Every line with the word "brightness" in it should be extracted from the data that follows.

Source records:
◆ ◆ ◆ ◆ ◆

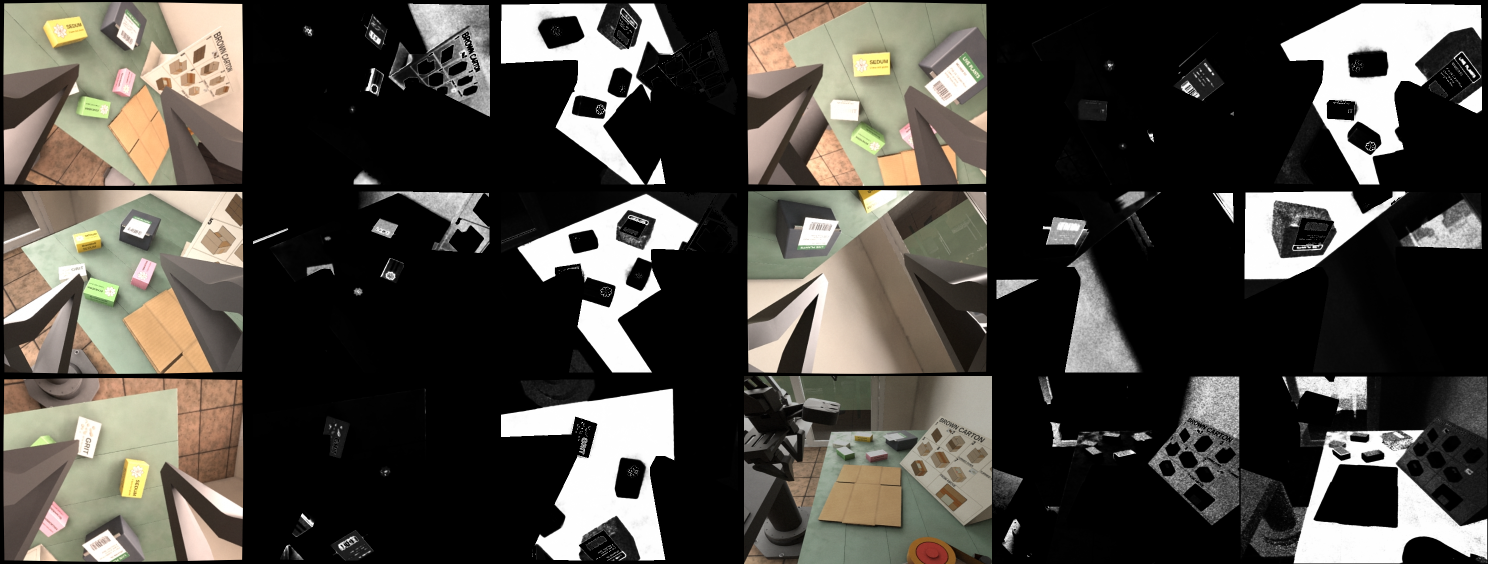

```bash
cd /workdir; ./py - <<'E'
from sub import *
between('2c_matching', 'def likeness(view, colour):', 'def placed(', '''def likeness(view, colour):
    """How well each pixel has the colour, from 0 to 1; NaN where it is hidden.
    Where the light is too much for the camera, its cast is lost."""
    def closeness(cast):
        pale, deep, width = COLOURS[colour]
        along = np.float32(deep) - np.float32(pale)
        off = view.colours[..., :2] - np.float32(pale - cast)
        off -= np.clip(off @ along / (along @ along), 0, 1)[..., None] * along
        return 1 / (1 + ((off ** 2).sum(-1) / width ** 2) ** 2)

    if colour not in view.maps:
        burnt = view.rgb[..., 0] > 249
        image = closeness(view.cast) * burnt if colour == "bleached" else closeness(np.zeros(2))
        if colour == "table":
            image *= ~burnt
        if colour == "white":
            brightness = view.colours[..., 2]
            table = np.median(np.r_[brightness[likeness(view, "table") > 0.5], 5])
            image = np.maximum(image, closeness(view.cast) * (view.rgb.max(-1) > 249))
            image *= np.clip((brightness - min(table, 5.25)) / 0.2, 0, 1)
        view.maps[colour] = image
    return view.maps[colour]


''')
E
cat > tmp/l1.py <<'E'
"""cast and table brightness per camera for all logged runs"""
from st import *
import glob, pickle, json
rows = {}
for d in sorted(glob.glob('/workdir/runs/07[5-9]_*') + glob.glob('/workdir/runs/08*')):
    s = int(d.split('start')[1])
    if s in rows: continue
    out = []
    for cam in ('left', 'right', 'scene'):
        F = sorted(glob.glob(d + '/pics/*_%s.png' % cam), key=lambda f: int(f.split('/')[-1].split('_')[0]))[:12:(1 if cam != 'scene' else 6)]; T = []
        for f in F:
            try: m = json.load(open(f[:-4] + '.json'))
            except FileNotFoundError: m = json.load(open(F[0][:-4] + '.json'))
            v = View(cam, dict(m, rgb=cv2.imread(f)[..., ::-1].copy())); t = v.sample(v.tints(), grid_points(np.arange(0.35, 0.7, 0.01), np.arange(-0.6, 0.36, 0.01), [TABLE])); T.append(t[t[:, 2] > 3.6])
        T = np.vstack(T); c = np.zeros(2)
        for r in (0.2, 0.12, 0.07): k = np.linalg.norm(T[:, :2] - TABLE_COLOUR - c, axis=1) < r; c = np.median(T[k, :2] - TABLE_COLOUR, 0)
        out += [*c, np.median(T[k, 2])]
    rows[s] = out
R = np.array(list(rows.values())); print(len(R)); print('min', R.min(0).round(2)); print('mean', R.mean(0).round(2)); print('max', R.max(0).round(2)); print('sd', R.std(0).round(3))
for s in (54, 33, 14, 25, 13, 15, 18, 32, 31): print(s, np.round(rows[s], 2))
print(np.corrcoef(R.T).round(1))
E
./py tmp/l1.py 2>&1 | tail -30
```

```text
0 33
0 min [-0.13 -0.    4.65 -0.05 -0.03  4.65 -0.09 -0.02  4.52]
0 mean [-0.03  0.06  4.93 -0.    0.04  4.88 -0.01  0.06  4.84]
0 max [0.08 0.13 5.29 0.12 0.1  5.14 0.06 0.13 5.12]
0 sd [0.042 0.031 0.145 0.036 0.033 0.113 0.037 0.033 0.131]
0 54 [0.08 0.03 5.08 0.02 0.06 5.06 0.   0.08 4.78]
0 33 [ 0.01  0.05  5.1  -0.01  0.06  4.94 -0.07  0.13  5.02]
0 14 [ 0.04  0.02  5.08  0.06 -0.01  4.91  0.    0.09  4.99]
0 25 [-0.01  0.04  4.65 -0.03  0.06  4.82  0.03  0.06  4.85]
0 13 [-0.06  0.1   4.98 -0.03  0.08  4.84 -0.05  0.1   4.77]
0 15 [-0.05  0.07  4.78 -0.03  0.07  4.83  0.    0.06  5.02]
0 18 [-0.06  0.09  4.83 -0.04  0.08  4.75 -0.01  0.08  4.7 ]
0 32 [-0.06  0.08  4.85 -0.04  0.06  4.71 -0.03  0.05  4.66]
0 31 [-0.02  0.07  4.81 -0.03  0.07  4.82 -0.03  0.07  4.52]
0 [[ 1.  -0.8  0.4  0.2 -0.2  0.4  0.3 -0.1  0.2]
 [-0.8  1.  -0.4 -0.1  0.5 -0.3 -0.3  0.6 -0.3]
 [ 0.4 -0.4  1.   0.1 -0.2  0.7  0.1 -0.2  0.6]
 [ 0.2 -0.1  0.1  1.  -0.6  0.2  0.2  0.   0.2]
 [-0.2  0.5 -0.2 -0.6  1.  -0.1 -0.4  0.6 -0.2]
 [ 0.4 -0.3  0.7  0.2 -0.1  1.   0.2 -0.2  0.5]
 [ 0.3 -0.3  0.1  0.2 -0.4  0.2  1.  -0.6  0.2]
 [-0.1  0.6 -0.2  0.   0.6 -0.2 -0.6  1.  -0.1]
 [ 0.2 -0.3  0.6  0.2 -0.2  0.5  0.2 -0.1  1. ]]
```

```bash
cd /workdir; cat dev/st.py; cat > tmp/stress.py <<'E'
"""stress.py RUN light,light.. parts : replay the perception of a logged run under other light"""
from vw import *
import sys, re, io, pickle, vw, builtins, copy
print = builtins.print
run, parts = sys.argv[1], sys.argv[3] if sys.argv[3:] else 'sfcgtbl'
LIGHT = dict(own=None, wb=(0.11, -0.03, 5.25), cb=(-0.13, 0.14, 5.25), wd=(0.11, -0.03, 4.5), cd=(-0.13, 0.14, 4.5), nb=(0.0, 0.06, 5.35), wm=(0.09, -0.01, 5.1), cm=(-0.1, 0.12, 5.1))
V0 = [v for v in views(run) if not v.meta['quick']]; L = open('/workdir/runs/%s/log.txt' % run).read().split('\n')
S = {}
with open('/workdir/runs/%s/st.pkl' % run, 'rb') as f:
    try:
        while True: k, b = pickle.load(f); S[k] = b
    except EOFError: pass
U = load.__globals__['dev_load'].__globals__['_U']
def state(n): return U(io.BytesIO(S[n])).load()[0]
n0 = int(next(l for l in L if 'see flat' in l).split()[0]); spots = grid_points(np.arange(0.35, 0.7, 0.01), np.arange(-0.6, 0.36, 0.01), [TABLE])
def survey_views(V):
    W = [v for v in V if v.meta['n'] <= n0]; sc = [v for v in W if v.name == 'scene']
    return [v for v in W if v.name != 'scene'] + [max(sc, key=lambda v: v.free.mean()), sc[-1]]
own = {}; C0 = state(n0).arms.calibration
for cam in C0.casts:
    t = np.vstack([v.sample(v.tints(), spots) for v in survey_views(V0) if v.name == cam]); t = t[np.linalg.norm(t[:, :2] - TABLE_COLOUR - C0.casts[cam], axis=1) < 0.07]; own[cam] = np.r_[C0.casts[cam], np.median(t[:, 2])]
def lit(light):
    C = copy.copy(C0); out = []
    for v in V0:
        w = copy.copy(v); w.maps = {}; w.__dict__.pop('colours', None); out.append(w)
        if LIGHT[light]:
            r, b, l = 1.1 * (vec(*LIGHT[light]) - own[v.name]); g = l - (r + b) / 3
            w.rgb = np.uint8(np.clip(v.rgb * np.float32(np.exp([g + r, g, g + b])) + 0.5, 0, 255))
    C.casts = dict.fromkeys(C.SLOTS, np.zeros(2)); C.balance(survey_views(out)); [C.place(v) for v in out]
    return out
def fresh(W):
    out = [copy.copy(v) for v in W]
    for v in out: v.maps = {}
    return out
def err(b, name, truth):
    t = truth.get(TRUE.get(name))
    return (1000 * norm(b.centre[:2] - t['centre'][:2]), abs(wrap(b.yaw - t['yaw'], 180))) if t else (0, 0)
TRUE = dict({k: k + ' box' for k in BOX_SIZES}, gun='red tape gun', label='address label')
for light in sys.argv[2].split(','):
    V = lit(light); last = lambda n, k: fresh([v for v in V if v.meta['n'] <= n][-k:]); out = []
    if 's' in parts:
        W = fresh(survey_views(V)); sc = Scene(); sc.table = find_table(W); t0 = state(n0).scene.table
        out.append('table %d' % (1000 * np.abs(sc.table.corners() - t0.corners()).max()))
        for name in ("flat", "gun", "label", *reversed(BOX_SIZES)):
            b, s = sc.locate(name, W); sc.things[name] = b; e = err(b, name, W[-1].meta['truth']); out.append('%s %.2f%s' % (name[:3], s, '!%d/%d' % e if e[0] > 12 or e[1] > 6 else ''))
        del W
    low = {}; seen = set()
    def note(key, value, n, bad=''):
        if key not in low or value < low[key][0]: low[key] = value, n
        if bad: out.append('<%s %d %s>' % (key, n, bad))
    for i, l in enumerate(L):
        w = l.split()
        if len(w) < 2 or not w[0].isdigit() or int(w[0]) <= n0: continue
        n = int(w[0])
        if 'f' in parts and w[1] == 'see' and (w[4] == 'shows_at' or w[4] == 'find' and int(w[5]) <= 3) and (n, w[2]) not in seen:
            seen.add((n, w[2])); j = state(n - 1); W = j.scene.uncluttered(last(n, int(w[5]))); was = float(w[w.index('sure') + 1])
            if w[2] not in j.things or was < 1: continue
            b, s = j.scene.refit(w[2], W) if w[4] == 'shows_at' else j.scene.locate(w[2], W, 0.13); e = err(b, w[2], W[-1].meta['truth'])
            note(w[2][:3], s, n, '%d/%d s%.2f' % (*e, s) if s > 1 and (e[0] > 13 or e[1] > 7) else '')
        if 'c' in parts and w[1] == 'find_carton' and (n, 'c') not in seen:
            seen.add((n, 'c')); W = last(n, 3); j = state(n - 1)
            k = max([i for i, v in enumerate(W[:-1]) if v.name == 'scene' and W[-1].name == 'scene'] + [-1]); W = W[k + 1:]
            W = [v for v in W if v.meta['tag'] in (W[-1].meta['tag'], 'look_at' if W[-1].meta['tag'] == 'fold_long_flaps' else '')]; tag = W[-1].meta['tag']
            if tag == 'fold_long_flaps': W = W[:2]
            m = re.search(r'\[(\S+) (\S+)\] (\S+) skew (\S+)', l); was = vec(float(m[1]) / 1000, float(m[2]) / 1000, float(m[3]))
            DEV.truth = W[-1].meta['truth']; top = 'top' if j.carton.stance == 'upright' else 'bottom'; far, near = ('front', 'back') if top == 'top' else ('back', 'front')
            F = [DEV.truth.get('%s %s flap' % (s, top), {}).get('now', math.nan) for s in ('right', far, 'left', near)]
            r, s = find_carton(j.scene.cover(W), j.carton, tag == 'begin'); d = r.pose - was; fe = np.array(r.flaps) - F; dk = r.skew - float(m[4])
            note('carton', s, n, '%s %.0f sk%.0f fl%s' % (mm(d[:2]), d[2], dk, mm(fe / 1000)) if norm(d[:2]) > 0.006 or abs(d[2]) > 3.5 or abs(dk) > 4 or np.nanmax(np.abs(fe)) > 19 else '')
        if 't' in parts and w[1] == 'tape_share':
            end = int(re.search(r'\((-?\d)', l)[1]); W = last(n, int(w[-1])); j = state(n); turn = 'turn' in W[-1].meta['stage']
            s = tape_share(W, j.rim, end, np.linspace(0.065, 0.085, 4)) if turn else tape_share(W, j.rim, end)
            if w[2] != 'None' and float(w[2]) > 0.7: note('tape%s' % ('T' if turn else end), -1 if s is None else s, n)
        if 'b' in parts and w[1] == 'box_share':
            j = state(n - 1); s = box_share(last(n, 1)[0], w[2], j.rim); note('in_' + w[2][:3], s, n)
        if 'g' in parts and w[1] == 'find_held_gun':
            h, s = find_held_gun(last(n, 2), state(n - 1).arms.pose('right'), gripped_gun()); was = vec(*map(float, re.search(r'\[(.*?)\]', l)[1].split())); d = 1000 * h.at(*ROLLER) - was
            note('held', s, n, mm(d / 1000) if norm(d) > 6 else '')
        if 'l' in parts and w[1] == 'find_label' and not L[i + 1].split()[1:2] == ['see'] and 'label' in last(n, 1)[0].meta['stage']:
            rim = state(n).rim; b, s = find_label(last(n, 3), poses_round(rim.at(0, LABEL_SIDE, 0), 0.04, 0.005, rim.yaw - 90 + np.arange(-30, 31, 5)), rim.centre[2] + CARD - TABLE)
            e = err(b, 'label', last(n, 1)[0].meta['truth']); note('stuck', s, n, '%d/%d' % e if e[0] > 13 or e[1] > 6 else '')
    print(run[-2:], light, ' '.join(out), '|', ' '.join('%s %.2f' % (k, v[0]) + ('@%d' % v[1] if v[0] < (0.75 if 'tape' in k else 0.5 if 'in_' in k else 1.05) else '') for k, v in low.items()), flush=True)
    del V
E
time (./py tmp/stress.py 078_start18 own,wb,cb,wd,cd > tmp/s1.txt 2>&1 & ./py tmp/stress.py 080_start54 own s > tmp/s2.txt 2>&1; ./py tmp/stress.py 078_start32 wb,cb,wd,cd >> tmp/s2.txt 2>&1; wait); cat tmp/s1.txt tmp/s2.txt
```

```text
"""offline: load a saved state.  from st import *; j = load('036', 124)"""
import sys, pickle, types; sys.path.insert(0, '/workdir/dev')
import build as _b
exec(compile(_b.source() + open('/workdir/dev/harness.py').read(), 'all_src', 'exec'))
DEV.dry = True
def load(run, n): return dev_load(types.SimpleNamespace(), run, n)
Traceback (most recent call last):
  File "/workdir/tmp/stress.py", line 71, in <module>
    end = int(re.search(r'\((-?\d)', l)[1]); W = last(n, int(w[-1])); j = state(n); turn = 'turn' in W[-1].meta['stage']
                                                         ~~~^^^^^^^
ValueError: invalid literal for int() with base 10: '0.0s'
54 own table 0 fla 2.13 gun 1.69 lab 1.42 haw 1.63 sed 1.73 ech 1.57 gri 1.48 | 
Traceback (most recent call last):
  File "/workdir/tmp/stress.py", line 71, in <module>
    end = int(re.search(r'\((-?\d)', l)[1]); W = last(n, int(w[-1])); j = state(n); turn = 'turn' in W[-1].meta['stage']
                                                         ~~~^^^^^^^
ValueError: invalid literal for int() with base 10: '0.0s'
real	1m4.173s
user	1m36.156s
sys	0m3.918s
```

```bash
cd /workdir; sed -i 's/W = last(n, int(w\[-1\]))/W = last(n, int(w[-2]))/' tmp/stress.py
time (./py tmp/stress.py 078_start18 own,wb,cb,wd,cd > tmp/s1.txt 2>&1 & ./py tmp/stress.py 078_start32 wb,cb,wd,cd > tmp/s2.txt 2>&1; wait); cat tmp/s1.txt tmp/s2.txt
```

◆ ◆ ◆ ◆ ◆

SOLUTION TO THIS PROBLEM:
            brightness = view.colours[..., 2]
            table = np.median(np.r_[brightness[likeness(view, "table") > 0.5], 5])
            image *= np.clip((brightness - min(table, 5.25)) / 0.2, 0, 1)
"""cast and table brightness per camera for all logged runs"""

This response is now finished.